Terça-feira, 19 de Maio, 2009

Como já devem ter percebido, neste blog escreve-se sobre muitos assuntos. Mas como usei a palavra “sedução” no título dum post recente, os avançados algoritmos usados pelo AdSense para apresentar publicidade relevante no contexto do blog parecem ter sido sugado pelo incrível campo gravitacional desta palavra:

Publicidade no blog com a distorção introduzida pela palavra \"sedução\"

Para mim, estas “singularidades gravitacionais semânticas” não são novidade, mas nunca me tinha apercebido dum exemplo tão disparatado e/ou evidente, com excepção dos hilariantes anúncios a comida de cão e remédio para pulgas no blog do Pedro Aniceto, claro.

Também sei que, por causa da classificação deste post no sistema de tabs e categorias, com referências ao AdSense, ao Google e questões similares, tudo isto vai mudar rapidamente para o maravilhoso mundo das optimizações para motores de busca (SEO e SEF), optimização de conteúdos para criação de rendimento através de publicidade and so on… em algumas coisas, as singularidades da web são muito previsíveis. ;)
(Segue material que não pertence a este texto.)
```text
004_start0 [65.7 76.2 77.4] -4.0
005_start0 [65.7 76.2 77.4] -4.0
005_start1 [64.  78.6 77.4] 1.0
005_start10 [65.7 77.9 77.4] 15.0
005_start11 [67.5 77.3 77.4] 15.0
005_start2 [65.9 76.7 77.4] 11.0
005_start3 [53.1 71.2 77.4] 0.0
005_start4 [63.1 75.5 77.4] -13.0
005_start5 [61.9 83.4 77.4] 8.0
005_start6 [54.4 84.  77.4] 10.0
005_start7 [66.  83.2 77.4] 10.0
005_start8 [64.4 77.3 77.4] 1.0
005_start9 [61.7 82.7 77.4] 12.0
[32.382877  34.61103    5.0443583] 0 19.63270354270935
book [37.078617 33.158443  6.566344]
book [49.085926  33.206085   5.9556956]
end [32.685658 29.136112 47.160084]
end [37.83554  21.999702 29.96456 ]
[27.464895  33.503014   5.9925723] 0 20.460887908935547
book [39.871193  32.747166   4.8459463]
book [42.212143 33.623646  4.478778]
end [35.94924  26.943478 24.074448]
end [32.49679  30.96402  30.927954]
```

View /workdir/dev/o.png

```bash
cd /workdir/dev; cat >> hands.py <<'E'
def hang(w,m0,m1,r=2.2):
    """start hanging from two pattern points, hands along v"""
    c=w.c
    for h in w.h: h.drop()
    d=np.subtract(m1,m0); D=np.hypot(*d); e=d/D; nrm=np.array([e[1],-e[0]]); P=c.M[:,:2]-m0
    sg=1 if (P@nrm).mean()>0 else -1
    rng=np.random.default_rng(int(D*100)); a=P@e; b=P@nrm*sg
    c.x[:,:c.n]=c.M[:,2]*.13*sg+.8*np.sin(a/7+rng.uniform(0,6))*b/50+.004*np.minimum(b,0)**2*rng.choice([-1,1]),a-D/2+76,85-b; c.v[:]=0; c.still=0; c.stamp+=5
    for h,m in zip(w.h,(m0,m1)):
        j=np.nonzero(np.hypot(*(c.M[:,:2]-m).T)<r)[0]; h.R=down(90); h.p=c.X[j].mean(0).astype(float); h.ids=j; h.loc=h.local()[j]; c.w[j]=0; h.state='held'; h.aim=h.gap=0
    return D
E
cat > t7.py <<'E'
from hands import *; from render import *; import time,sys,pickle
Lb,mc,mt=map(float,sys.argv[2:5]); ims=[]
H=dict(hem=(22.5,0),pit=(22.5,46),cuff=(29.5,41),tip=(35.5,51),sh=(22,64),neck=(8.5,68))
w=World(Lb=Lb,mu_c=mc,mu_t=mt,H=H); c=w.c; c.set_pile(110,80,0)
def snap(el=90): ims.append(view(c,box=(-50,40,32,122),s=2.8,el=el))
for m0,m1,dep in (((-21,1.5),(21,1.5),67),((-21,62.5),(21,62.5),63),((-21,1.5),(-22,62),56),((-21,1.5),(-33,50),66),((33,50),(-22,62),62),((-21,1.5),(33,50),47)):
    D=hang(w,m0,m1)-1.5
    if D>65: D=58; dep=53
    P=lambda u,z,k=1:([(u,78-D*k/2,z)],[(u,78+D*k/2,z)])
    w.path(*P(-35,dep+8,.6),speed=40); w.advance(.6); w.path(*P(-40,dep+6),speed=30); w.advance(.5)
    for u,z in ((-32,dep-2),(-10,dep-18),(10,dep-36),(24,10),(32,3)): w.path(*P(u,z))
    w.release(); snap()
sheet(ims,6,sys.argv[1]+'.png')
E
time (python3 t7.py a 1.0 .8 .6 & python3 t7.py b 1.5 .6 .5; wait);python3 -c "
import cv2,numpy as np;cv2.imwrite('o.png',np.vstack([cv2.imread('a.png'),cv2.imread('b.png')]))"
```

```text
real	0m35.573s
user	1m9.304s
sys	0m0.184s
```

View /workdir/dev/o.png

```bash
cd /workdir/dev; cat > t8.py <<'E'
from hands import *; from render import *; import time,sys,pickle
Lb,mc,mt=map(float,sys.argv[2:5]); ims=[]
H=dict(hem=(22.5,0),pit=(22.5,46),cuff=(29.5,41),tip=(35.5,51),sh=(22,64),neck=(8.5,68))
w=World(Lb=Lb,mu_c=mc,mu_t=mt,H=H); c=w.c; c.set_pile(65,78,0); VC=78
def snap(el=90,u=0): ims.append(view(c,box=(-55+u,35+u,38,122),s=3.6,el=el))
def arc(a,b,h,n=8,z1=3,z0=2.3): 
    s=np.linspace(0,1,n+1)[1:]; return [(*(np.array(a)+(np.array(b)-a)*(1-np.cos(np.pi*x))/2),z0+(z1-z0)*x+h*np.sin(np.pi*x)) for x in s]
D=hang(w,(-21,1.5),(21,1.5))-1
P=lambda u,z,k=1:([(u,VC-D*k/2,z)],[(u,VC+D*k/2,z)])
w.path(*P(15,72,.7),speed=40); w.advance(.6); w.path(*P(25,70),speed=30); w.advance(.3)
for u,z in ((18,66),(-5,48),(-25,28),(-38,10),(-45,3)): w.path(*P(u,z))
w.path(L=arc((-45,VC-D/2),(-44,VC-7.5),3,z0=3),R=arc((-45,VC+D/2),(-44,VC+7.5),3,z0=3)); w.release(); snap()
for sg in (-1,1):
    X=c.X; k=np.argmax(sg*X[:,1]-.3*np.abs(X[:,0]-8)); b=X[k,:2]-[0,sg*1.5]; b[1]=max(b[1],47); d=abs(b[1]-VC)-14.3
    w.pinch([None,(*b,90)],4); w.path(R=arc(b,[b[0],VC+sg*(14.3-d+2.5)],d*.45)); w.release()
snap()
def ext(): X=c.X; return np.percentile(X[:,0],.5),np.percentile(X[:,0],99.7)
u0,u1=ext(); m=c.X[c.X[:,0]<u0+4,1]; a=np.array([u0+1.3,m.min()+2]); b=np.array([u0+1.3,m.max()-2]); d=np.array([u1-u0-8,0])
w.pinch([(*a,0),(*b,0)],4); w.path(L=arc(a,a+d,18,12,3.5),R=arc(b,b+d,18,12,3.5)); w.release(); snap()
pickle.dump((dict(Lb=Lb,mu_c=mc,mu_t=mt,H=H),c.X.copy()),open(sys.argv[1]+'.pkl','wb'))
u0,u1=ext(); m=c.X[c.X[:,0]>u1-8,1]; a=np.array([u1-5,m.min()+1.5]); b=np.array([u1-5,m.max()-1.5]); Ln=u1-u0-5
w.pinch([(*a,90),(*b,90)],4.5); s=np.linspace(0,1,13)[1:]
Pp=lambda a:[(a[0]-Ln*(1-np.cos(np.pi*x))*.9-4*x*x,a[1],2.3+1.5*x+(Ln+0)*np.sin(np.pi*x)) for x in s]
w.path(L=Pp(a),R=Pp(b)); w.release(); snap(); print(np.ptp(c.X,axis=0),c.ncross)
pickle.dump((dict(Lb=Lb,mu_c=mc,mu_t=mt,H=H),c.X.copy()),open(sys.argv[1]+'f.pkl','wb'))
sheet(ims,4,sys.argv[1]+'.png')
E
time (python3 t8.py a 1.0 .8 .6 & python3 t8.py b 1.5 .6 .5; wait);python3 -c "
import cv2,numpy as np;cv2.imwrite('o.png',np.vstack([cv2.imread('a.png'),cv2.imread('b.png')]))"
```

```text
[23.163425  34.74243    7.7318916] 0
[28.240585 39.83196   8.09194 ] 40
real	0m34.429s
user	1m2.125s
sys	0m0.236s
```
Uso, Permanência e Existência: os 3 estados “online”

Quinta-feira, 9 de Abril, 2009

Nos dias com muito tempo livre (mesmo que o tempo só seja livre em algumas áreas mais irresponsáveis do meu subconsciente), dou por mim a pensar em coisas parvas com uma certa conotação filosófica.

Hoje, por exemplo, a propósito de passar grandes temporadas sem ter sequer uma ligação à internet e, apesar disso, haver gente que acha que eu tenho uma existência “online”, cheguei à conclusão de que existem 3 estados ou modos de interagir com a internet (refiro-me a sites, correio electrónico e todos os protocolos e serviços baseados na rede). Estes “estados” são aplicáveis aos indivíduos e às organizações, ainda que com adaptações, como se percebe. E quer os indíviduos, quer as organizações são capazes de mudar entre estados, da mesma maneira que a água se evapora ou solidifica, de acordo com a temperatura.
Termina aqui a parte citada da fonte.